I can’t really say much more about it. It’s just one of those songs I have to stop whatever I’m doing, close my eyes, and just let it pour into my brain, letting it hit everything just so I can feel how raw and powerful it is, how she can turn sadness into beauty.



“We might live like never before…”
June 4, 2009, 8:18 pm
Filed under: Life as a Broad Title | Tags: , , , ,

…when there’s nothing to give ((Delicate — Damien Rice)).

Beautiful music, beautiful melody, phenomenal song.

I don’t really know how to describe how I’m feeling right now. I’m kind of just so tired of hoping for the best, because I keep getting shot down. Every time something good happens, I have faith. Then something bad happens and it makes me wonder why I ever even tried to enjoy my life for two seconds.

I have a good streak, then I wreck my car. I have a good streak, then today I lost my wallet and someone made a bunch of charges to my visa. Monday I have to go to court because of my car accident, and I’m in the middle of some of the hardest exams I’ve ever had.
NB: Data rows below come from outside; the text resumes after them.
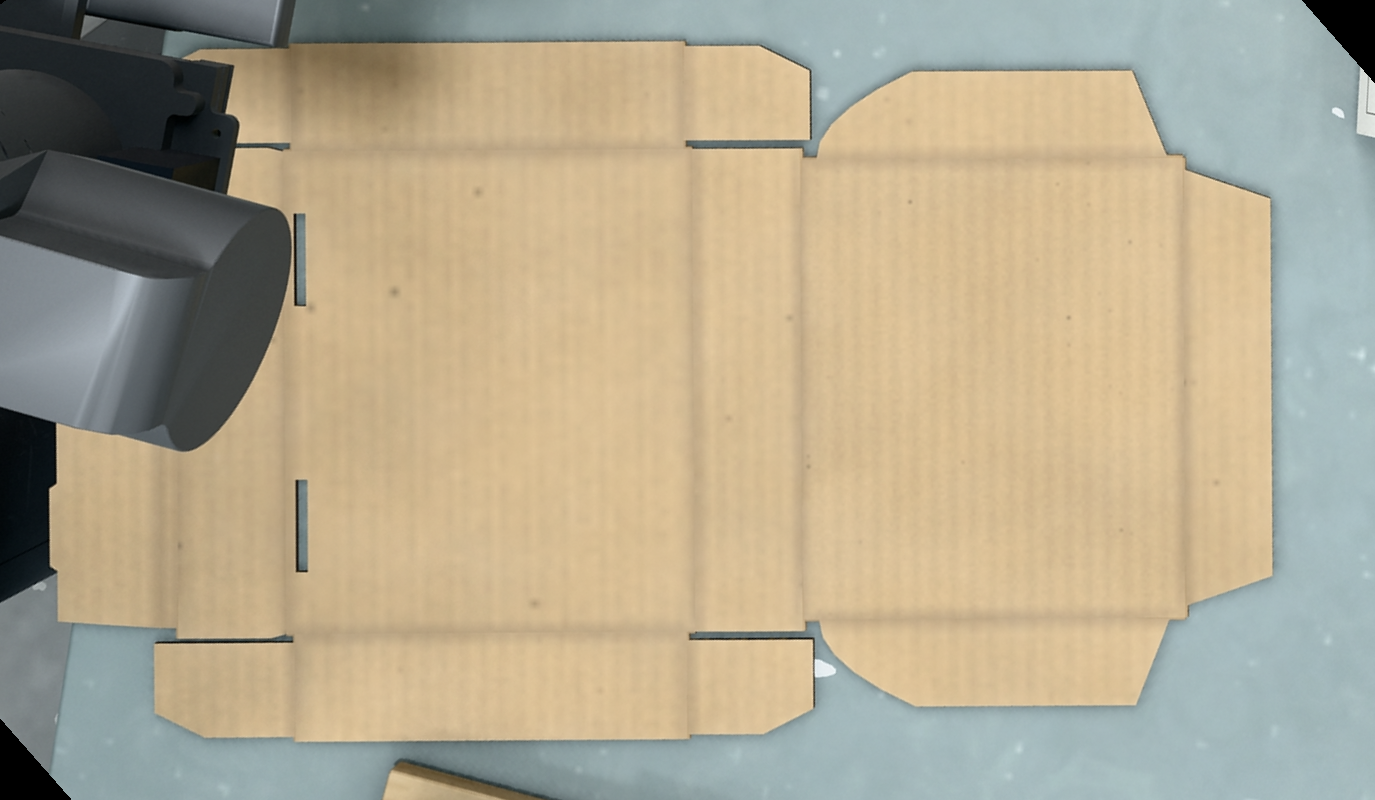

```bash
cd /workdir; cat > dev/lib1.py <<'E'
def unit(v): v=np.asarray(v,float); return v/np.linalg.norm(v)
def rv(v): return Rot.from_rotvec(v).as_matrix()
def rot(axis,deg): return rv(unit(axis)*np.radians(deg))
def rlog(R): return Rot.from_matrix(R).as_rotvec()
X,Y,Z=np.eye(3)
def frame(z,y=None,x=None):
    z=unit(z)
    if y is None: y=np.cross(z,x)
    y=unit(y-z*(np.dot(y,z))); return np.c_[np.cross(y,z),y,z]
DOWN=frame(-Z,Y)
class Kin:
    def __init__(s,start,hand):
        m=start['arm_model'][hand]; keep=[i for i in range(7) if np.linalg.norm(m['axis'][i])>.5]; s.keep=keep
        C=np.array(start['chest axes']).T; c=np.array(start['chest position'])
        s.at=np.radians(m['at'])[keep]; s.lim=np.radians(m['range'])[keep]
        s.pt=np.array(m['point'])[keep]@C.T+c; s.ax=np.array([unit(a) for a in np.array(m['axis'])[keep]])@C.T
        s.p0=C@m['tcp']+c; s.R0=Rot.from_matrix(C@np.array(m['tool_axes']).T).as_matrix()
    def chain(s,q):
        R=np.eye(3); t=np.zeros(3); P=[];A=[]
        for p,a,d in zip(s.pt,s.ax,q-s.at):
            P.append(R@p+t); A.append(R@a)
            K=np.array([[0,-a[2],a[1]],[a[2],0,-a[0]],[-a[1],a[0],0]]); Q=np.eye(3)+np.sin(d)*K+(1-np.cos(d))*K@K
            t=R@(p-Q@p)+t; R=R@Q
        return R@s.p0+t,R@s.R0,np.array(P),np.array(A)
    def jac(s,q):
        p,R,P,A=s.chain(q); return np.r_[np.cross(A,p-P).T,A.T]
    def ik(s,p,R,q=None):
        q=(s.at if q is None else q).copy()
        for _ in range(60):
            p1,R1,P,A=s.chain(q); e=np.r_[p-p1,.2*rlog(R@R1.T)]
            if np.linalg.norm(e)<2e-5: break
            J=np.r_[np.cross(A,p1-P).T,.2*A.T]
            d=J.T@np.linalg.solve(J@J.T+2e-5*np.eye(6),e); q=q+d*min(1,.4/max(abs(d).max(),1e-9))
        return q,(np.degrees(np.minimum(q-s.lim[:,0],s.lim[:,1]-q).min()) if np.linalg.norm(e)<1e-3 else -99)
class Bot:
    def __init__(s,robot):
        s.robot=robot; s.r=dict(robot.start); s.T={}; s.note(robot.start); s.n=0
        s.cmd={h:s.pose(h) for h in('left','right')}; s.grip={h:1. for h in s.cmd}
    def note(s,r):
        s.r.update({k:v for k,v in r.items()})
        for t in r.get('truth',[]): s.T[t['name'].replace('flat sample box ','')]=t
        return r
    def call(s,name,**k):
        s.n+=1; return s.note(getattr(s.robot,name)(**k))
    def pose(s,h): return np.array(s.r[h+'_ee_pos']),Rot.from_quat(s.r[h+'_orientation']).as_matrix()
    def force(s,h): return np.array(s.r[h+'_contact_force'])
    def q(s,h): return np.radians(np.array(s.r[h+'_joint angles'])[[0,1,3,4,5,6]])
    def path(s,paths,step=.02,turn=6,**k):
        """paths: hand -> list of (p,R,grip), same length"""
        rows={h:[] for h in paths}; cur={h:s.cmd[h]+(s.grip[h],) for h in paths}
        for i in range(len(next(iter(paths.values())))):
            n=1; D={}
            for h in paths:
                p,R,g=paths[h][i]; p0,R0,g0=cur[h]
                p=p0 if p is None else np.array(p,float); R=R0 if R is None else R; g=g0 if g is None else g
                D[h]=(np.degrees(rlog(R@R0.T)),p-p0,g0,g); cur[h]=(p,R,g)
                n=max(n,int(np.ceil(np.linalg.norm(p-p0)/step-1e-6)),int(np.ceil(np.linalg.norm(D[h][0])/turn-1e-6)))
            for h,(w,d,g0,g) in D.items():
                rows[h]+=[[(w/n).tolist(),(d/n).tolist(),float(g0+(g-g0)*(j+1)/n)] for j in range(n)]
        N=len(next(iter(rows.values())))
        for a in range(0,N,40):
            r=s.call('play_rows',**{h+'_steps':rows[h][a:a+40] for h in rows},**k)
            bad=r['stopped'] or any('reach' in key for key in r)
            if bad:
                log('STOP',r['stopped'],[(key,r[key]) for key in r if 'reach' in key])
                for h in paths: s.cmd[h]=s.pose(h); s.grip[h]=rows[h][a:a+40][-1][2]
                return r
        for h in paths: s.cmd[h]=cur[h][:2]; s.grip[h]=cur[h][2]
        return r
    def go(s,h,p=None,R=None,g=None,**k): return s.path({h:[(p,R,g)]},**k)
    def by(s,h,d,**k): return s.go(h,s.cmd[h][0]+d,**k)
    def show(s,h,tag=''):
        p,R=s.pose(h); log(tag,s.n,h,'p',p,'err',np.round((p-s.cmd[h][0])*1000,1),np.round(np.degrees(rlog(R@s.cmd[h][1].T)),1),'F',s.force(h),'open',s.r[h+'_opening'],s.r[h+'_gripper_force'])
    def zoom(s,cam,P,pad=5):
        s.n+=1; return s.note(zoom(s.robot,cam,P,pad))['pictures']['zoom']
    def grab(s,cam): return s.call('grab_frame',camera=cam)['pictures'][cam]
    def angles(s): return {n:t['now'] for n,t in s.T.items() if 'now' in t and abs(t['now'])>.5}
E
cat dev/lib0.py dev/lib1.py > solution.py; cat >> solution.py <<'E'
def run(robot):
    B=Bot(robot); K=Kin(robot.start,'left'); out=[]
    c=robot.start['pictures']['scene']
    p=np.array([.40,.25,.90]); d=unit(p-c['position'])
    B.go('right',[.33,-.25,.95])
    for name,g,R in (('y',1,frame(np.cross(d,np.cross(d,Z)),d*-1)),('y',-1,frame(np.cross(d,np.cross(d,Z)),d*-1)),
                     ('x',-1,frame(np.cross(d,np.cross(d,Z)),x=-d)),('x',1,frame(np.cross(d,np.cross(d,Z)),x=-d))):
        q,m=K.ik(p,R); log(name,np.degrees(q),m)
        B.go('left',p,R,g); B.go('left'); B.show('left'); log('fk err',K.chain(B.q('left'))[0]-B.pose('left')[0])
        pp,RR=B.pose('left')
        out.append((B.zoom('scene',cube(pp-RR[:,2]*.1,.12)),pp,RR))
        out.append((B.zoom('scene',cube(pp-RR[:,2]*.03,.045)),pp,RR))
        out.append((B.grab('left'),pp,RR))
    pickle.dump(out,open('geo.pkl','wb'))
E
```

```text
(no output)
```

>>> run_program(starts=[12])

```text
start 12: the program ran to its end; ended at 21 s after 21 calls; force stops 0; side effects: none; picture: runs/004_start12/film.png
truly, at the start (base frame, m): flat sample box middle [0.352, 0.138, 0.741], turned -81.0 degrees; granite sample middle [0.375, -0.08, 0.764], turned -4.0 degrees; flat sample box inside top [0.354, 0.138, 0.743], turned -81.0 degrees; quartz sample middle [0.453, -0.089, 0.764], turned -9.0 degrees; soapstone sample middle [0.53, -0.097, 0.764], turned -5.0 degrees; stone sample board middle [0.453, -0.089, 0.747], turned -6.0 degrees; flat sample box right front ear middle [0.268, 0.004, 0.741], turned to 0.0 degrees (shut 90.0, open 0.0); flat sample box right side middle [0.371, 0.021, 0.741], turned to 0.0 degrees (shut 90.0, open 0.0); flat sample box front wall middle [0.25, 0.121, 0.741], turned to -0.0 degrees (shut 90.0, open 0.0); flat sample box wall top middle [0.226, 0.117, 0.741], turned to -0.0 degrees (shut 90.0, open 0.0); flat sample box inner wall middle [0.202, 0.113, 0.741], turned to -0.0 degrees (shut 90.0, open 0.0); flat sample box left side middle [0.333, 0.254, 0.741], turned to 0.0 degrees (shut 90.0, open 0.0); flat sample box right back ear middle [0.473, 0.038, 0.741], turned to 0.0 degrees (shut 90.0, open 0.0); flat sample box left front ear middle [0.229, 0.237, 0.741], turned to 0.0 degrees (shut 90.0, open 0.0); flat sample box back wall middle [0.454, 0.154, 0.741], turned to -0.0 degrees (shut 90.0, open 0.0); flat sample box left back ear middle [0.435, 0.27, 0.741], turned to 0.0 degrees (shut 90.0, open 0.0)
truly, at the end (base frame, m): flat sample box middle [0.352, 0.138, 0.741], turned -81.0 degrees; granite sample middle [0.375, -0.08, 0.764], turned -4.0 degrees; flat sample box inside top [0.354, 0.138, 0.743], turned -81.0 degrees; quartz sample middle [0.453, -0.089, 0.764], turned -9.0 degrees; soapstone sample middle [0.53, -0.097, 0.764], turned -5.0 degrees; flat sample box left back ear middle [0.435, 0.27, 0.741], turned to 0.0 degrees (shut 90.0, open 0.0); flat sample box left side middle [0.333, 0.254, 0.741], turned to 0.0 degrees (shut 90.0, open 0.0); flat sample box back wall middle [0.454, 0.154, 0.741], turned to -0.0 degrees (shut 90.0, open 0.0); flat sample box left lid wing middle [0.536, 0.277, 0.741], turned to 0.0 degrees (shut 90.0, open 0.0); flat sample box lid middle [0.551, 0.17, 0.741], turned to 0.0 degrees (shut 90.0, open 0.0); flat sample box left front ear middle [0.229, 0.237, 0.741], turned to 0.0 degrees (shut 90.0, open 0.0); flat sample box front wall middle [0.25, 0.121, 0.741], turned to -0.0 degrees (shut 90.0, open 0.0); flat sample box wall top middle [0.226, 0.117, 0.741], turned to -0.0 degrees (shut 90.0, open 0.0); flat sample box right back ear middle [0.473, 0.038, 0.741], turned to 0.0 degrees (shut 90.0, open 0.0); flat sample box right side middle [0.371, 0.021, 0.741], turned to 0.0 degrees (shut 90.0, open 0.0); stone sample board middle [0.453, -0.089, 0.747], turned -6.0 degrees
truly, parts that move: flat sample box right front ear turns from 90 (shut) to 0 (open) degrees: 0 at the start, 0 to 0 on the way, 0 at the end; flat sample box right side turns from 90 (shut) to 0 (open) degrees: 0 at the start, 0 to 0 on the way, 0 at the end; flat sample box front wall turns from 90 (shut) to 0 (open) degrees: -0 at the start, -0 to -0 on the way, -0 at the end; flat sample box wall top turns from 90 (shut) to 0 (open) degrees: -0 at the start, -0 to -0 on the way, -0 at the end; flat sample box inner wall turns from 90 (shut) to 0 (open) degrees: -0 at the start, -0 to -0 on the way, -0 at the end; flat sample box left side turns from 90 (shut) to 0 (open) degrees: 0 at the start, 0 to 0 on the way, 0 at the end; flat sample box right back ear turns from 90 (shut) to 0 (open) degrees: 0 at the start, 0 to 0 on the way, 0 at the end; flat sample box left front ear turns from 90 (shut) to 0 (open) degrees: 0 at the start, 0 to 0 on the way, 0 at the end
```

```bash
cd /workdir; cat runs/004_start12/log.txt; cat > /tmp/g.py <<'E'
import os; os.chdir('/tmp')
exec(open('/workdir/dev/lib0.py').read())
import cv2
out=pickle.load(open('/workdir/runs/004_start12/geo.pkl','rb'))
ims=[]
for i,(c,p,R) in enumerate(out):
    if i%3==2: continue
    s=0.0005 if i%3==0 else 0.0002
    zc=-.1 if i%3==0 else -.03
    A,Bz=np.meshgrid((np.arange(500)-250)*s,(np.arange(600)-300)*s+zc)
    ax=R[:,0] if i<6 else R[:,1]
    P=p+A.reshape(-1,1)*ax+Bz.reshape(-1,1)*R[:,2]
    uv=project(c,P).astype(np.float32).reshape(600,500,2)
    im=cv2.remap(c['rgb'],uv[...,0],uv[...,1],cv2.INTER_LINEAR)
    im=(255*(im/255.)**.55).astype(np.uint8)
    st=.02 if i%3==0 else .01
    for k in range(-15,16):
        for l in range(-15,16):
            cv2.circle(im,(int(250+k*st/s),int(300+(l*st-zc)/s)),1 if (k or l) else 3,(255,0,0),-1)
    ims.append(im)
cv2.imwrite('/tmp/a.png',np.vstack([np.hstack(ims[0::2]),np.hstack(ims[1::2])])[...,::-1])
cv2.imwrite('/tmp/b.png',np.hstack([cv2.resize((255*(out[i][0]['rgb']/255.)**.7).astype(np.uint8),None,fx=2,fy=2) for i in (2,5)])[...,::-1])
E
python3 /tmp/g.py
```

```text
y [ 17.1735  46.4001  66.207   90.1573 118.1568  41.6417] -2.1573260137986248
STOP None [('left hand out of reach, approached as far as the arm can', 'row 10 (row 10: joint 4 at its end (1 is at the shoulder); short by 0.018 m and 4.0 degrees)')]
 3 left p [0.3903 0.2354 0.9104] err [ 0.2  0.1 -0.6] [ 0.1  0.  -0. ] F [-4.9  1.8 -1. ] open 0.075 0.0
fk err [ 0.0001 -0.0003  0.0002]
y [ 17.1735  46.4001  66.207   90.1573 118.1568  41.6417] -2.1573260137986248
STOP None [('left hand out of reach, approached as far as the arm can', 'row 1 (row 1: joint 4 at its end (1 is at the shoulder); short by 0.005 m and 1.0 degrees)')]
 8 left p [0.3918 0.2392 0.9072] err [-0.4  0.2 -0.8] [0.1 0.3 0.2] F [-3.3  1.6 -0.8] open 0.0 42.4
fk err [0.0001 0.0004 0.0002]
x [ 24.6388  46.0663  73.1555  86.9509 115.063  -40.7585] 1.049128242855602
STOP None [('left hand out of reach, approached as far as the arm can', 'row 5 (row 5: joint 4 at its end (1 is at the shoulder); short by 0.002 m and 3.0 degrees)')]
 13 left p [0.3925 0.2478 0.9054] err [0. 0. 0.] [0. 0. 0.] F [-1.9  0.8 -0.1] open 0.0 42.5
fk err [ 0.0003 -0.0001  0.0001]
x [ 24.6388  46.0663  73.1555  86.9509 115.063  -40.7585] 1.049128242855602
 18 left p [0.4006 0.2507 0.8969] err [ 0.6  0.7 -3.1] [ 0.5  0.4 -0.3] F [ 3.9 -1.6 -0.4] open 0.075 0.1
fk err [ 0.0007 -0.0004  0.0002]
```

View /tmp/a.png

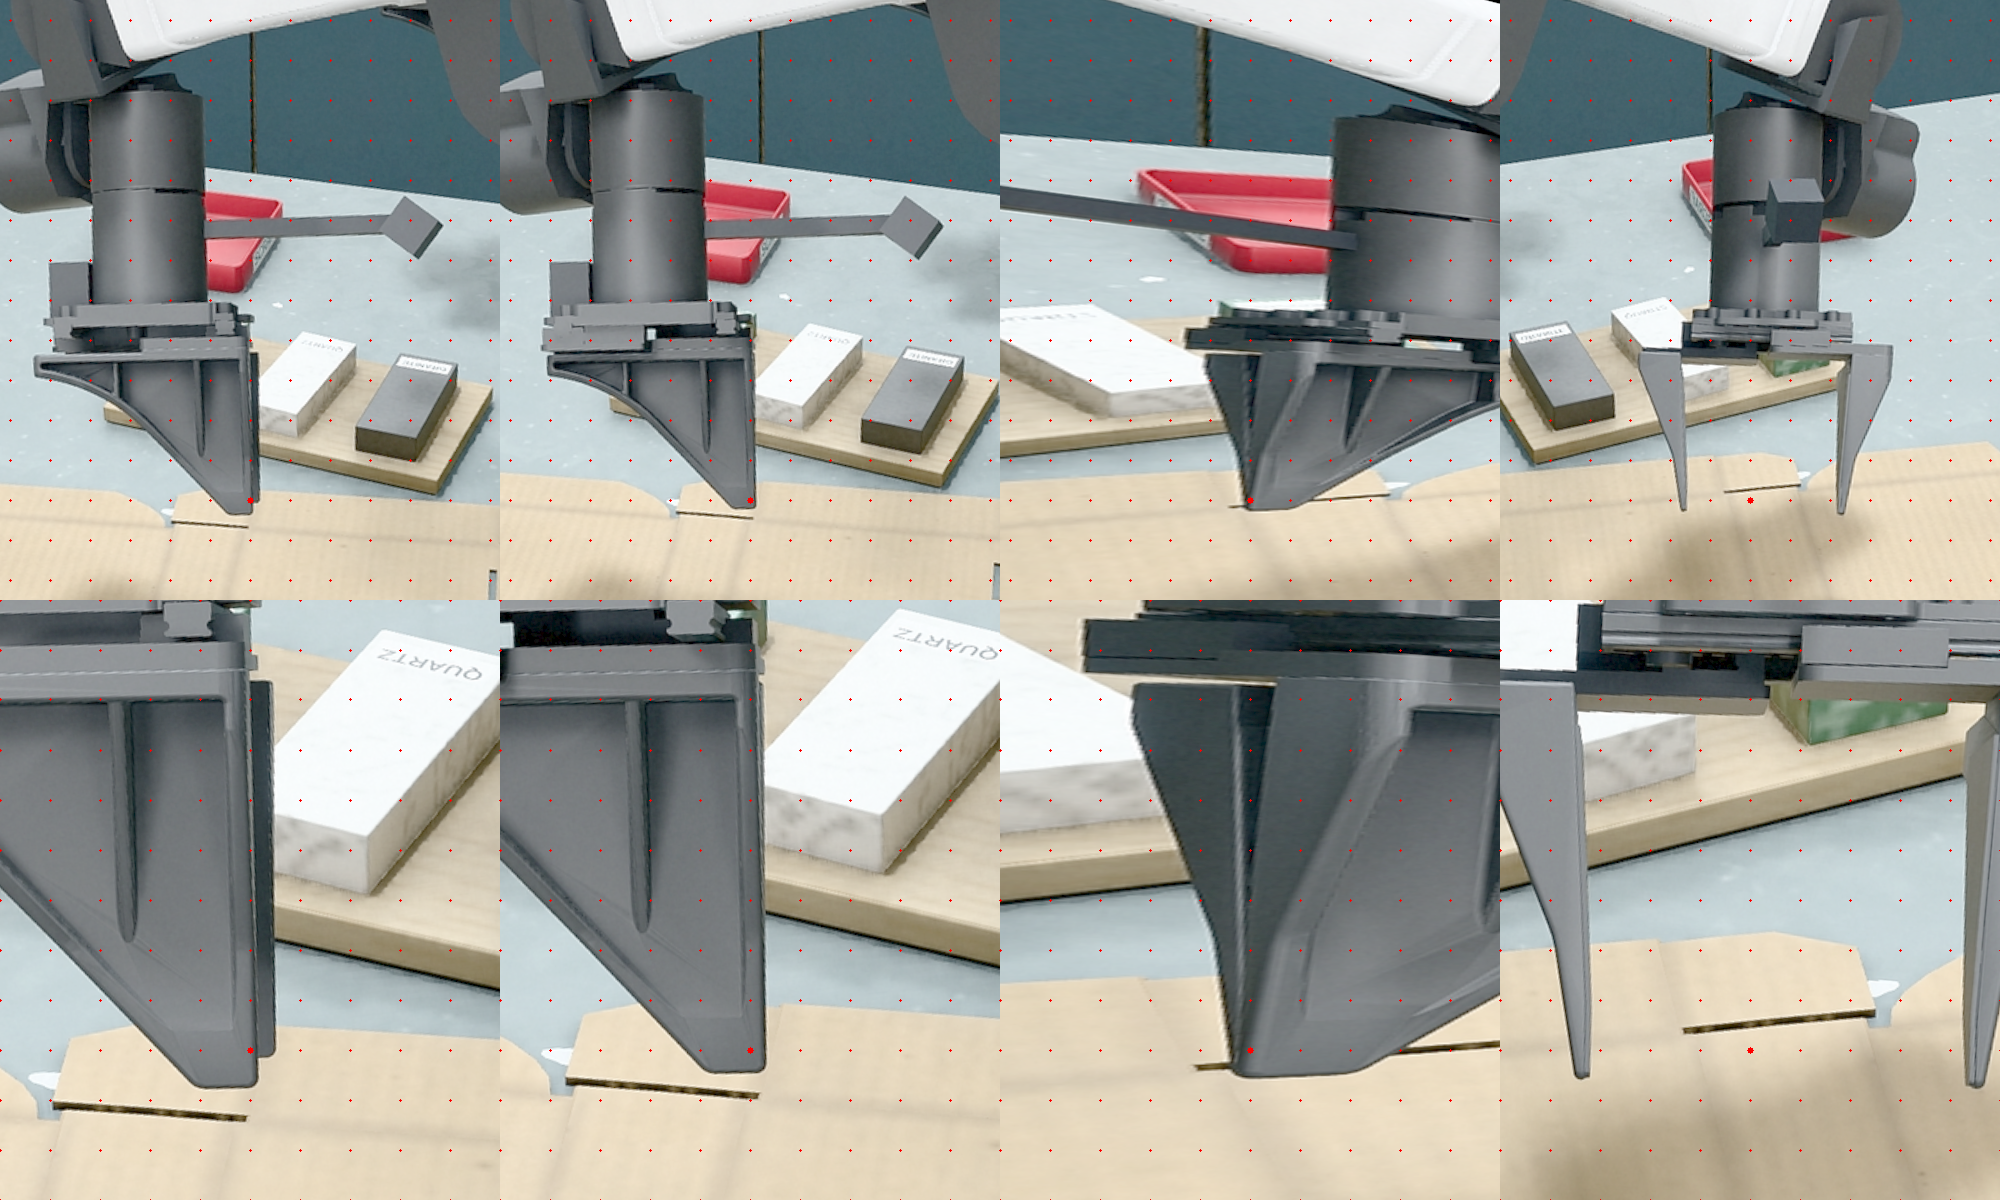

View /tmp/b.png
I just hate how everything gets so fucked up. I feel lost in a world that expands around me everyday. I’m growing up, and things just keep getting shittier the more I have to face reality. Which poses the question, do I even want to face real life? Everything is saying no, and I can’t find the part of me that usually, quietly says yes. I’m being as quiet as I possibly can, and I can’t hear it anymore. That scares me more than anything.

I don’t really know where to go from here. Every time I say things can only get better, they get worse. But every time I say things are going to get worse, they do. I don’t know what I believe in anymore, and I’m questioning the meaning of faith at this point. What in the fuck is going on?